En zonnebloemolie op de juiste temperatuur verwarmen. Niet te heet, maar wanneer ik het beslag in het vet onderdompel en de oliebol meteen naar boven tjoept, weet ik dat het goed zit. Ook dit jaar hoop ik daarmee te scoren. Een traditie in ons gezin is ook om tijdens het bakken de eerste oliebollen te verdelen onder mijn buren. Gewapend met een schaaltje van pakweg vier oliebollen inclusief poedersuiker werden onze kinderen op oudejaarsdag de buurt ingestuurd. De eerste exemplaren gingen steevast naar de wat oudere bewoners van onze straat.

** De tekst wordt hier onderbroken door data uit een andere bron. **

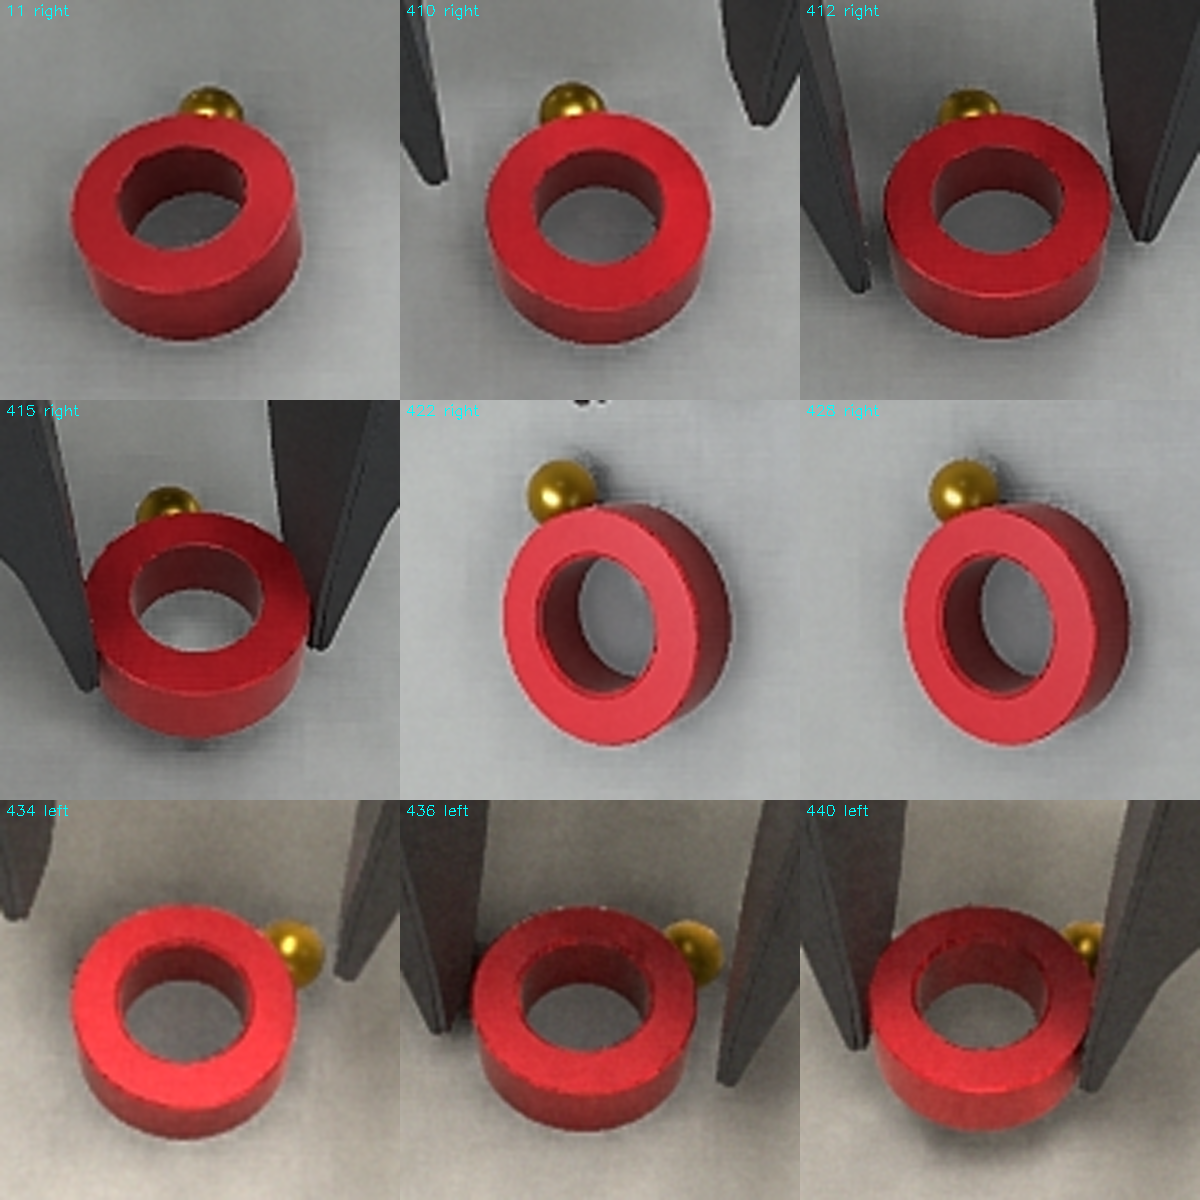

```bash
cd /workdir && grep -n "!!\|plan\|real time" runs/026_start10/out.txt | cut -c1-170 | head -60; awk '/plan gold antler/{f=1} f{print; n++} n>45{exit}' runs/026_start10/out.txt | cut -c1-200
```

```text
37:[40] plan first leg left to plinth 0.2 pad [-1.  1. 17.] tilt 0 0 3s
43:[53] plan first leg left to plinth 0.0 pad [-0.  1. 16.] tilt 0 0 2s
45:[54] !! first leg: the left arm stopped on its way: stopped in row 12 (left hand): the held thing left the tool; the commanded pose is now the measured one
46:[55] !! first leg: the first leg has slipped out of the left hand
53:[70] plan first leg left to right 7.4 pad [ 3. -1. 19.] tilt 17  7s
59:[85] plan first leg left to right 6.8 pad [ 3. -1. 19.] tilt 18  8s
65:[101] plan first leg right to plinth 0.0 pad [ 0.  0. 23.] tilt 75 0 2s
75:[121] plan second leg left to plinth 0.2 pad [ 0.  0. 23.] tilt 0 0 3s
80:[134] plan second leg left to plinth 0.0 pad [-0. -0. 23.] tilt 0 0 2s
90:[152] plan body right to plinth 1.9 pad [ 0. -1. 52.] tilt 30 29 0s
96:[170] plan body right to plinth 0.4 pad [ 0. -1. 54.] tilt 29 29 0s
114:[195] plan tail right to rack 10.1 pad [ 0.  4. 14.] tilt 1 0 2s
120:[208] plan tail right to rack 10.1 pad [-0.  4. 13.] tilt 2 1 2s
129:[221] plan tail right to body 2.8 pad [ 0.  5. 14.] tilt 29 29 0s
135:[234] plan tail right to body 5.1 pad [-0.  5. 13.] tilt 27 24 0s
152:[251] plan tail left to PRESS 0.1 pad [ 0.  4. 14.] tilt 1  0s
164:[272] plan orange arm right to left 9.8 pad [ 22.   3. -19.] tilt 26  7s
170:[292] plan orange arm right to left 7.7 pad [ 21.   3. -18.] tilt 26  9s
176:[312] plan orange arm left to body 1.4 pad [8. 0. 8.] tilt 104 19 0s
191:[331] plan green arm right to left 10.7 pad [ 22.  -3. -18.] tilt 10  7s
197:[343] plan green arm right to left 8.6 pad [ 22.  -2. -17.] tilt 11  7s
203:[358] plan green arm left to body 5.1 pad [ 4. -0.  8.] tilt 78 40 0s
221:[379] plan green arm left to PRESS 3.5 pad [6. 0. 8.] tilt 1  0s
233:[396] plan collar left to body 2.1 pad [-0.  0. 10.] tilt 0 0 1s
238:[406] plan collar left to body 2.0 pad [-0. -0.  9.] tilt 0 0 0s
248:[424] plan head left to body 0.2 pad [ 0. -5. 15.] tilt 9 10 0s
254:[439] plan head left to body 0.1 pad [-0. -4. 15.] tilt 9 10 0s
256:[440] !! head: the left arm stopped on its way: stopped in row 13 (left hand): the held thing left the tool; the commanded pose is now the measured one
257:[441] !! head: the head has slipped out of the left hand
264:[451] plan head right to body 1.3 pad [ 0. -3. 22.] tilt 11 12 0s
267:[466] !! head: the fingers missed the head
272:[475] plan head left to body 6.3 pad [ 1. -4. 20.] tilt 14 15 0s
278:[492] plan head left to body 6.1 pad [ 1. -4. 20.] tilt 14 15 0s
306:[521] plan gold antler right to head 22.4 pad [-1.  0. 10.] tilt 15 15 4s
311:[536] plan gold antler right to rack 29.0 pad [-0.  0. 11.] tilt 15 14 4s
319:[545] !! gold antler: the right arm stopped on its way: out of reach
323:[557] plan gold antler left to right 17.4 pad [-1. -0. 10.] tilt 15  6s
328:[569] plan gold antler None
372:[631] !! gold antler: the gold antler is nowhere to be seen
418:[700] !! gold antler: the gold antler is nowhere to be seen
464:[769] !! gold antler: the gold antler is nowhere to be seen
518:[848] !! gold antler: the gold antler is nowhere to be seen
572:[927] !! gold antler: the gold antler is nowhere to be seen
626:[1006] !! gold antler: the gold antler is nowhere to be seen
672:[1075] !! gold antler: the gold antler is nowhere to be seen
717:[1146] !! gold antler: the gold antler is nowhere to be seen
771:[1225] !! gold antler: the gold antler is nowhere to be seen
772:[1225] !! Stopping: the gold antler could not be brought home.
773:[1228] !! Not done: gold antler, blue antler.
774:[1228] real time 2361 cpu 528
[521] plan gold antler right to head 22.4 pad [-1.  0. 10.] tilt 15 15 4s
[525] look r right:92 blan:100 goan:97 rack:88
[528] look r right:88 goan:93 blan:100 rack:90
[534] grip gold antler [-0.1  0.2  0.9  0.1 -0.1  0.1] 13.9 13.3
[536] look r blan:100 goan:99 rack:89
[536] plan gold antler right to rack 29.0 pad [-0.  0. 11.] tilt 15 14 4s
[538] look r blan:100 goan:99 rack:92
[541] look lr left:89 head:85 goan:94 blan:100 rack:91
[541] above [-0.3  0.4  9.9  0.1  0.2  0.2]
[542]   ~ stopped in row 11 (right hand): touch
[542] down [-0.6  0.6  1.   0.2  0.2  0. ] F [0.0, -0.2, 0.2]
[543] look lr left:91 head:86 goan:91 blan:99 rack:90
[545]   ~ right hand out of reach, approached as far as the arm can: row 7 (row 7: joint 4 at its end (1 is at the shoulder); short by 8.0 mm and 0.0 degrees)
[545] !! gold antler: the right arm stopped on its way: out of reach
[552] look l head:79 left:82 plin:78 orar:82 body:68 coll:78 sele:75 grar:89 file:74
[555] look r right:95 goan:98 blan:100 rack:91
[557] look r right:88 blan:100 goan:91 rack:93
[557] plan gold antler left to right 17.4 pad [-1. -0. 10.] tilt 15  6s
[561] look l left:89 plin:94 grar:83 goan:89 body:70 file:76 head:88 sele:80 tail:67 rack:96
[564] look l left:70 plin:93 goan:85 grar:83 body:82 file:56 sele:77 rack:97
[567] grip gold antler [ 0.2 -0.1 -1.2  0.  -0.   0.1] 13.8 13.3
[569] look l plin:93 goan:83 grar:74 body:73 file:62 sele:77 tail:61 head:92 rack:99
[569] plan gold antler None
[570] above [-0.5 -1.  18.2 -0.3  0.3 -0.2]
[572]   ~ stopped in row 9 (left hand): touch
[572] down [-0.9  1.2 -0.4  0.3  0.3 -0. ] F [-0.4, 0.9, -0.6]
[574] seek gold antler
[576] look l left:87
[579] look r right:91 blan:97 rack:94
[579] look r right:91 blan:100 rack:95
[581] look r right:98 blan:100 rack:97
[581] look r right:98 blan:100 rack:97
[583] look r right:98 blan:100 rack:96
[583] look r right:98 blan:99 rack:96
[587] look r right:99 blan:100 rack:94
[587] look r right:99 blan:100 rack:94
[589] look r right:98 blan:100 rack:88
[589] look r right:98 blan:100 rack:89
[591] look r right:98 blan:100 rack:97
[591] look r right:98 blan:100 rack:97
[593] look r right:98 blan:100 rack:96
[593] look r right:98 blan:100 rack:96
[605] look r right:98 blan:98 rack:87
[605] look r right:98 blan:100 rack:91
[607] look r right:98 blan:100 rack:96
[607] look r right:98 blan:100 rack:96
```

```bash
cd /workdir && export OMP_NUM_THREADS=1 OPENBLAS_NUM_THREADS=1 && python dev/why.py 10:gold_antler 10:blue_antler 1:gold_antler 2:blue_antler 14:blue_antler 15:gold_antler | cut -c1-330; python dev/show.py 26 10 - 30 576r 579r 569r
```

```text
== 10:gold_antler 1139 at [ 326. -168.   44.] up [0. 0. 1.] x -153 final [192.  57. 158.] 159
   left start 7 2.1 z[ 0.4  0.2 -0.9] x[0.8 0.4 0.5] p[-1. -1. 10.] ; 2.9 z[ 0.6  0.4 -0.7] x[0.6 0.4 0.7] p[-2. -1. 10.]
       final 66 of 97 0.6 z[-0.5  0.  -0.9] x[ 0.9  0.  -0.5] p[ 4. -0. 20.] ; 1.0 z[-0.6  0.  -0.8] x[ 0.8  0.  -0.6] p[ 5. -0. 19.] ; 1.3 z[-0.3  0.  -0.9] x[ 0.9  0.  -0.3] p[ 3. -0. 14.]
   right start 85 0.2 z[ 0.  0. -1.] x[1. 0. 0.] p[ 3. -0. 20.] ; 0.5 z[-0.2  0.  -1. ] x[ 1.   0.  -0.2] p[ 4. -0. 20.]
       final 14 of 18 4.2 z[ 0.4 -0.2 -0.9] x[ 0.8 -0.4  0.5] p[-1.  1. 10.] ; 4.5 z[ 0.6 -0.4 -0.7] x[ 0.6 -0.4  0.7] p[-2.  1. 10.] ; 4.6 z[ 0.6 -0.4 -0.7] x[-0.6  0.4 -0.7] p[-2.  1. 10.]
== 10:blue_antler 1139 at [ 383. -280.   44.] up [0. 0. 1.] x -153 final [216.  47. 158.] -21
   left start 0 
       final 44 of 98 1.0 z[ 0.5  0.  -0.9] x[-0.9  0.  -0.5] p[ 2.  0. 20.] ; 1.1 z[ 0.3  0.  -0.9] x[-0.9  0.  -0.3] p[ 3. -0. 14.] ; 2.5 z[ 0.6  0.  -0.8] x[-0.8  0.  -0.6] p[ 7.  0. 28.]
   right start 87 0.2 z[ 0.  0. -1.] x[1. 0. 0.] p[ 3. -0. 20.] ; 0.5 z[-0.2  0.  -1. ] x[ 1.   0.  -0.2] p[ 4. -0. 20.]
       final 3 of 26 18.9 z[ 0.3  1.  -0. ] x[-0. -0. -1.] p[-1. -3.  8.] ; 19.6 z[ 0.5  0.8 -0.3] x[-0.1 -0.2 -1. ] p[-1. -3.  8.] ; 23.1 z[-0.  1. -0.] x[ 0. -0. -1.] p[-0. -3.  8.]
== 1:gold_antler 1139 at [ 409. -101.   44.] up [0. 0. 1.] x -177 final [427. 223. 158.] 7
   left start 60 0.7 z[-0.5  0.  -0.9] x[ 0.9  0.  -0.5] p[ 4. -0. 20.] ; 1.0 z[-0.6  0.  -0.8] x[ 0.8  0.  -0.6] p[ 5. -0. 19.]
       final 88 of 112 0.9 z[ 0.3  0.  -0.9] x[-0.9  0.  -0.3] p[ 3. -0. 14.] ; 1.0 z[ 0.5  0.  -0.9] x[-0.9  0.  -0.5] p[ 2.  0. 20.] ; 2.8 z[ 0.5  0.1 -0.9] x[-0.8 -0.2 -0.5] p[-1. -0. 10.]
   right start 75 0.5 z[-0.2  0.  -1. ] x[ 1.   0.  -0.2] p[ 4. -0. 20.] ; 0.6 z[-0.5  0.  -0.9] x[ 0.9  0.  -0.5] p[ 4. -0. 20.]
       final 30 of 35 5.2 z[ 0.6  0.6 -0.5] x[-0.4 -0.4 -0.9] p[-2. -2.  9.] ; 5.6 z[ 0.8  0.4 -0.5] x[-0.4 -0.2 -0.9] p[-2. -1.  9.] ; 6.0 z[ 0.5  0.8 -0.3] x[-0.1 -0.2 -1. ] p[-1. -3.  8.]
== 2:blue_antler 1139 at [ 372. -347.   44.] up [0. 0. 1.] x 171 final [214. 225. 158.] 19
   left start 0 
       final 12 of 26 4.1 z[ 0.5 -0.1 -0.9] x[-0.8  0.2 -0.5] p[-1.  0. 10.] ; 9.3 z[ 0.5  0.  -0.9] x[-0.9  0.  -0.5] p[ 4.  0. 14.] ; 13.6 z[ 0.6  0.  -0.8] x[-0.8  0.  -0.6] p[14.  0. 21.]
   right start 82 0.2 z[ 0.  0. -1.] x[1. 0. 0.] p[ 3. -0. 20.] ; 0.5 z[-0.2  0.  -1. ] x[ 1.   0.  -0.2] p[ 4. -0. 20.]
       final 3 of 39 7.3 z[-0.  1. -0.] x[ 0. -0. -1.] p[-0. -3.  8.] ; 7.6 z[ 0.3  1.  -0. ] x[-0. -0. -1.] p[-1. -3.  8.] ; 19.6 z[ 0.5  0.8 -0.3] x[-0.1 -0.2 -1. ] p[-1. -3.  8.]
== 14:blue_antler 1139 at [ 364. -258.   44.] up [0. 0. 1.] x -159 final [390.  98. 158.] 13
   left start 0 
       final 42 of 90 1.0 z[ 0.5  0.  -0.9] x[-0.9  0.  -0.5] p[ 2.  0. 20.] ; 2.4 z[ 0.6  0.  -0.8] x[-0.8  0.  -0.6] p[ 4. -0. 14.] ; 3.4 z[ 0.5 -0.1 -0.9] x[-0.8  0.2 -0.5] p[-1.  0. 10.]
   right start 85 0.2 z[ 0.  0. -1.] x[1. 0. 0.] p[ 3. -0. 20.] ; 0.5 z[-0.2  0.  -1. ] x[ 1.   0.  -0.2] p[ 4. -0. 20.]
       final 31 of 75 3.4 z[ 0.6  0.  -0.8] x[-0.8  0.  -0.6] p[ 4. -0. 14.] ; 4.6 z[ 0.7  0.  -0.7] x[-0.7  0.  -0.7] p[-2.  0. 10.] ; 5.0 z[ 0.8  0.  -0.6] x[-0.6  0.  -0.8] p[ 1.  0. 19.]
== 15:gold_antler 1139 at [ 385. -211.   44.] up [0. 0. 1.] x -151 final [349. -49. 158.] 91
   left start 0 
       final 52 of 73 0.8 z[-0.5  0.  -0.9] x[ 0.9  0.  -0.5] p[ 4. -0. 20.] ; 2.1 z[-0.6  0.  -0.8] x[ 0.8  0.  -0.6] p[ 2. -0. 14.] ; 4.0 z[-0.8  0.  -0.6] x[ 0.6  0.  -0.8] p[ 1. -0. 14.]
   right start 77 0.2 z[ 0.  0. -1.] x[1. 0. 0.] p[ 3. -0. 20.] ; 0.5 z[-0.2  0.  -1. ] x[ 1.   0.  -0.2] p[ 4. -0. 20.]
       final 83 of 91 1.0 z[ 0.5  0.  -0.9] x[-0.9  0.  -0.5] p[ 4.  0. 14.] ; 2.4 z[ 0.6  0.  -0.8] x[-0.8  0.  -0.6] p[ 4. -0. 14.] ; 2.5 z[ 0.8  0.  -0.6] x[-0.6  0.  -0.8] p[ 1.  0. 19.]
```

Ook nu de kinderen de deur uit zijn, heb ik deze traditie in ere gehouden en ik kan het iedereen aanraden. Aan appelbeignets waag ik me niet. Ben er zelf ook niet zo’n liefhebber van. Omdat ik de laatste twee jaren over een grote overdekte veranda aan ons huis beschik, bak ik de oliebollen buiten op een campinggastoestel. Ideaal, want net als bij gourmetten blijft de baklucht van oliebollen hinderlijk lang in je huis hangen. Oudejaarsdag, volgens sommigen een dag net als andere, maar voor mij een dag met een extra dimensie.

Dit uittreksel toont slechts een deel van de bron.